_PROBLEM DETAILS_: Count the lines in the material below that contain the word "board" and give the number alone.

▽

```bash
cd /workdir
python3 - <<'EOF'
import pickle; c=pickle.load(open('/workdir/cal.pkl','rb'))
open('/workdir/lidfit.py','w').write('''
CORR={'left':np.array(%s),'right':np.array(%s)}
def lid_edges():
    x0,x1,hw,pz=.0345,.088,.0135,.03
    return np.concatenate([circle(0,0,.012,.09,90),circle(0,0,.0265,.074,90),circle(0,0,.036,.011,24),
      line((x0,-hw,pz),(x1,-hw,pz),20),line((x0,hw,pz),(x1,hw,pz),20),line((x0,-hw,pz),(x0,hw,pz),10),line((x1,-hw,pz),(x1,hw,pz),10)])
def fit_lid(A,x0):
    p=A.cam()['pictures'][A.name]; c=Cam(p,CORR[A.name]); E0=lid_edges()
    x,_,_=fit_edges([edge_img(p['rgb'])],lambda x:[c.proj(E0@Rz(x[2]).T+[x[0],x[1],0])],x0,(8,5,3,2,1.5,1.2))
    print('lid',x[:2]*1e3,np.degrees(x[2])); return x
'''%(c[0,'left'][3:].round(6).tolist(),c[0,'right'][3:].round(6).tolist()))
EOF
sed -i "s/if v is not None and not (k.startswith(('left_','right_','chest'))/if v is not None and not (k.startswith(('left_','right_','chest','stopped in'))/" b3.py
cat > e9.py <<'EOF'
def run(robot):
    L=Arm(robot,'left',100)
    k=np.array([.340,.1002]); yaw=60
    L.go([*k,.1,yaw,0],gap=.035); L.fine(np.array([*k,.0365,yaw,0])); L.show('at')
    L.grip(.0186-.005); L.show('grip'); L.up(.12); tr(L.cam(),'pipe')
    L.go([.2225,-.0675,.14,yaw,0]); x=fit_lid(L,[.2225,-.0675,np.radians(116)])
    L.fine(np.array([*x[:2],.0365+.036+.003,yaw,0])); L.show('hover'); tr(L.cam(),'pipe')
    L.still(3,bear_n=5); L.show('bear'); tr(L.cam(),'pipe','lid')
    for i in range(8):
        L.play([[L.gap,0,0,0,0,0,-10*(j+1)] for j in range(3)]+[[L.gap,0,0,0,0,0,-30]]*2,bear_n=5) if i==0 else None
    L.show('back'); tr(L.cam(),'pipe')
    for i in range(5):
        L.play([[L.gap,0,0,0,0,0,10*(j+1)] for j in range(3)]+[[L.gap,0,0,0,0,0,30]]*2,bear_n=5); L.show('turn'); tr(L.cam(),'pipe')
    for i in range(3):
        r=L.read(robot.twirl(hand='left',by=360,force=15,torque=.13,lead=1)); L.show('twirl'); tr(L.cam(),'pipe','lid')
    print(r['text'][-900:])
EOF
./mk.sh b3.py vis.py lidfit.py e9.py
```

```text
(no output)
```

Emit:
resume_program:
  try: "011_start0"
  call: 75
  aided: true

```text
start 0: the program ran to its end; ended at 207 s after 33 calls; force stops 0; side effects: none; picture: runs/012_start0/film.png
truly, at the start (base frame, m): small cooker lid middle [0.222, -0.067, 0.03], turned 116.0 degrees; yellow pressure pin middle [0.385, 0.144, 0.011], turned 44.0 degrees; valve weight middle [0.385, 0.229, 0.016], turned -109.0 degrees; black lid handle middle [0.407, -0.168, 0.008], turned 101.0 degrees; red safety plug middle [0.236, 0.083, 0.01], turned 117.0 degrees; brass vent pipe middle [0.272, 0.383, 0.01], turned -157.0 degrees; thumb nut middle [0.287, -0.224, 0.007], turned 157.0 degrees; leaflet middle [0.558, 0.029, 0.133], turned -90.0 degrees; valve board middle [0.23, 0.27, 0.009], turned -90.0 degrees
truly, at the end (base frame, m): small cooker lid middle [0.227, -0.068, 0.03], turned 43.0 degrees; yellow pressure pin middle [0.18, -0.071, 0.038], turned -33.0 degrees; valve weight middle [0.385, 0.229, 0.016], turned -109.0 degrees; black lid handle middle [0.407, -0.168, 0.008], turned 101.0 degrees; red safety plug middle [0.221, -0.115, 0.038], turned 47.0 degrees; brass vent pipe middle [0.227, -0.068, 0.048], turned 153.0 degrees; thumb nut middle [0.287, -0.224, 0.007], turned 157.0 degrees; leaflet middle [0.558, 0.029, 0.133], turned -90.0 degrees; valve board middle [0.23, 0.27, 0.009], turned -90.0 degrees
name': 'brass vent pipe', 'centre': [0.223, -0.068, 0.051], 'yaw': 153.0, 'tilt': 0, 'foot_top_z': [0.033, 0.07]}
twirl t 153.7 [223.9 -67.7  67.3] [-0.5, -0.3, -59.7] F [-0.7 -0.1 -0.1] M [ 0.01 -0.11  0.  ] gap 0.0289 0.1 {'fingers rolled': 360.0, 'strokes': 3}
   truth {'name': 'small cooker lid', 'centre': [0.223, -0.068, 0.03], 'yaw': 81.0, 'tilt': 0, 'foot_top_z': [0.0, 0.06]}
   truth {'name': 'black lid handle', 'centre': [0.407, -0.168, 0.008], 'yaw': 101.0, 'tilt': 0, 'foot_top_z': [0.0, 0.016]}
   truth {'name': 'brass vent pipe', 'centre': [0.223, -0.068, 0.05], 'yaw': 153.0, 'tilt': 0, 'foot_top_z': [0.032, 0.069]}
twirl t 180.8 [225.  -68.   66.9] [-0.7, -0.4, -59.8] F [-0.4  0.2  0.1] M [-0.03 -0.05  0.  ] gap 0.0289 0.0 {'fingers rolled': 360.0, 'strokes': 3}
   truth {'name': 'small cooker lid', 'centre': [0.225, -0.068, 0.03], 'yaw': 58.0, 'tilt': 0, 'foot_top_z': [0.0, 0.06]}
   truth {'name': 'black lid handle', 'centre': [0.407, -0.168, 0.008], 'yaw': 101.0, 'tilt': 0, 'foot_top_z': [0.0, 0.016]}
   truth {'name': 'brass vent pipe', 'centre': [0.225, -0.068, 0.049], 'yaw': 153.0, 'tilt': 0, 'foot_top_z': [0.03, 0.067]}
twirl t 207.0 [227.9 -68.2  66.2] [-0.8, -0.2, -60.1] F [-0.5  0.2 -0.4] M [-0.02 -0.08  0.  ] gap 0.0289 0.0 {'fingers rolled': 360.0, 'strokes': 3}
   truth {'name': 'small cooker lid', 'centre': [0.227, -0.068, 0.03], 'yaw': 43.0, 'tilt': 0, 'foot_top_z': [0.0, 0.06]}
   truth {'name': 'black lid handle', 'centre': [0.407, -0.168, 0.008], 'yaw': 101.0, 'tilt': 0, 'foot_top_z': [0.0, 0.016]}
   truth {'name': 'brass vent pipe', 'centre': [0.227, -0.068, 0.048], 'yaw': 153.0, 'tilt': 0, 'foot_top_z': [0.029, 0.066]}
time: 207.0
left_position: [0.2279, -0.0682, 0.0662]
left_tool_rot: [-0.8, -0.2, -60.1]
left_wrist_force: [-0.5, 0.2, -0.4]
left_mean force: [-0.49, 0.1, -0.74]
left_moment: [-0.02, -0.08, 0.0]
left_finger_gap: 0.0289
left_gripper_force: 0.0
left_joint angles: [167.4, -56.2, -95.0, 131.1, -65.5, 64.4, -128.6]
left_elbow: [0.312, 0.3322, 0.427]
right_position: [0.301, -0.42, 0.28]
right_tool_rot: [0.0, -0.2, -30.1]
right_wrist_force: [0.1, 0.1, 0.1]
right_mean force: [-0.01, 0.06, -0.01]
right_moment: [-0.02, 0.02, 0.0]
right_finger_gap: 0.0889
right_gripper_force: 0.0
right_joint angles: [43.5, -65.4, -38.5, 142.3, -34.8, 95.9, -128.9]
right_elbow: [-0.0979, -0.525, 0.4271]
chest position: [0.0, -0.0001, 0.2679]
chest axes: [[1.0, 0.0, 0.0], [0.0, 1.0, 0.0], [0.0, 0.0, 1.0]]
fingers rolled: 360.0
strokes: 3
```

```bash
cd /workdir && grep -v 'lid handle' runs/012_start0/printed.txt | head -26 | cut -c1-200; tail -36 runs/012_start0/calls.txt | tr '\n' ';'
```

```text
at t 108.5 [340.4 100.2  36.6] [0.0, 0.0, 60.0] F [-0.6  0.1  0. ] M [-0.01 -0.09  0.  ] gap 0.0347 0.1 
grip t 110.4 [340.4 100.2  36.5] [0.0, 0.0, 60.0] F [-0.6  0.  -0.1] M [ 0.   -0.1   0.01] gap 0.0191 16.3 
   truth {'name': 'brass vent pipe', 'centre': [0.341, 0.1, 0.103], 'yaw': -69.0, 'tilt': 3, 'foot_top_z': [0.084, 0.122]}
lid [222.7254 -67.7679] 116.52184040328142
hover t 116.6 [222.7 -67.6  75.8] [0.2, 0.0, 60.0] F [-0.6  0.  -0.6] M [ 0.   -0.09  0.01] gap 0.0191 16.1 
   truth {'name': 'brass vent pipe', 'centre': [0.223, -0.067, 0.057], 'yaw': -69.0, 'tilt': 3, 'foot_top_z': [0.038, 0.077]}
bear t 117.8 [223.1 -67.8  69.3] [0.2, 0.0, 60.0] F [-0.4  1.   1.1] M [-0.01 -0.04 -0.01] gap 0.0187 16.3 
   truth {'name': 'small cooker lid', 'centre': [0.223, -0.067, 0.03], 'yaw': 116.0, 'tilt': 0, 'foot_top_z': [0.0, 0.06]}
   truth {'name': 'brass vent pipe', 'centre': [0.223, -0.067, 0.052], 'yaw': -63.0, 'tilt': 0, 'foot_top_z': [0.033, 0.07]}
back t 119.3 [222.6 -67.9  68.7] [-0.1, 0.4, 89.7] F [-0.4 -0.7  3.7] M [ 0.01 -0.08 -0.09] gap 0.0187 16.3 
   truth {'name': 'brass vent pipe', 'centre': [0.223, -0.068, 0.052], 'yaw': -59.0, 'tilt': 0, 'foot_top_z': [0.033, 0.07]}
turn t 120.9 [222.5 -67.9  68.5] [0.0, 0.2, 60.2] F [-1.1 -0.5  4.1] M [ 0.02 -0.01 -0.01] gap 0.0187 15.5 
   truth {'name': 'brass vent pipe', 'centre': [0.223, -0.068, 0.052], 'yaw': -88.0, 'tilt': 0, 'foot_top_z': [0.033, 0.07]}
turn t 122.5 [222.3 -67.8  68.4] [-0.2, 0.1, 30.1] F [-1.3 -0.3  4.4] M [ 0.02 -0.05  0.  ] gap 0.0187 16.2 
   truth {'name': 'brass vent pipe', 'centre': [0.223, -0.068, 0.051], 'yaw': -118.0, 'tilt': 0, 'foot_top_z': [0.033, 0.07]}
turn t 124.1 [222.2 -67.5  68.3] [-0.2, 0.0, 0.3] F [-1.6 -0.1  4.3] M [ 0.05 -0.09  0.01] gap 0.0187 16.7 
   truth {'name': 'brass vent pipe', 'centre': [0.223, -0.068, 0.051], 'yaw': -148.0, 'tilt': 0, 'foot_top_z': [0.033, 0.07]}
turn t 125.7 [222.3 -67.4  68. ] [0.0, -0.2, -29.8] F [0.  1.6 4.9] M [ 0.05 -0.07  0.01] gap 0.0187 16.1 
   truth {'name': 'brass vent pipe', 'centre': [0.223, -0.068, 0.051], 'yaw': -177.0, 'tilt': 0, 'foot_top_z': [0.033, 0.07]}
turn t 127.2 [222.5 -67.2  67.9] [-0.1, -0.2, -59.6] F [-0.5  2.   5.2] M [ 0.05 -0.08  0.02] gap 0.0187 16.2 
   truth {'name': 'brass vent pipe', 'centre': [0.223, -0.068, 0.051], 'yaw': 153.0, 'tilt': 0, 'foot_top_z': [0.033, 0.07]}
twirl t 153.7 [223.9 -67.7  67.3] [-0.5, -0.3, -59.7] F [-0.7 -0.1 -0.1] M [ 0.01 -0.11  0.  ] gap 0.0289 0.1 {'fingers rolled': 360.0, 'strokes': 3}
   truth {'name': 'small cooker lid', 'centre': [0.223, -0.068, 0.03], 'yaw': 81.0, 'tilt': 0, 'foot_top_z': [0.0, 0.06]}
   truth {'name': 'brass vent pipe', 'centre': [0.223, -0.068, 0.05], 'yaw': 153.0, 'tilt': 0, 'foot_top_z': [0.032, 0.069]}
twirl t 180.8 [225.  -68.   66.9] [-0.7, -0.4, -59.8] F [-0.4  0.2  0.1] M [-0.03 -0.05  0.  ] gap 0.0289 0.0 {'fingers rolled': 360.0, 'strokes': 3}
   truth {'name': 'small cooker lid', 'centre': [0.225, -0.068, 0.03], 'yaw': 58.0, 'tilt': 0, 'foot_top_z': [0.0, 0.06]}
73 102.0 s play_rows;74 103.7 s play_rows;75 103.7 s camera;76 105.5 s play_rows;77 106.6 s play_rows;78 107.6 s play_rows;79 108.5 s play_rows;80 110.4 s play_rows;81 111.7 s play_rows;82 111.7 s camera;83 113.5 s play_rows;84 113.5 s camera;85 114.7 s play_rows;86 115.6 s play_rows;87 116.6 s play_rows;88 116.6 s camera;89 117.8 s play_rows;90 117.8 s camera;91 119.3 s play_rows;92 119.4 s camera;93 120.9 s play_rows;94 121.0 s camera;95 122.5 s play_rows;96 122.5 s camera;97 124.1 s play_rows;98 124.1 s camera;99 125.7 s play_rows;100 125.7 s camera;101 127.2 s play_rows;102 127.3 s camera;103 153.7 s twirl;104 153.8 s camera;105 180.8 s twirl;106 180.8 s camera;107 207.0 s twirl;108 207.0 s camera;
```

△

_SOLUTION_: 2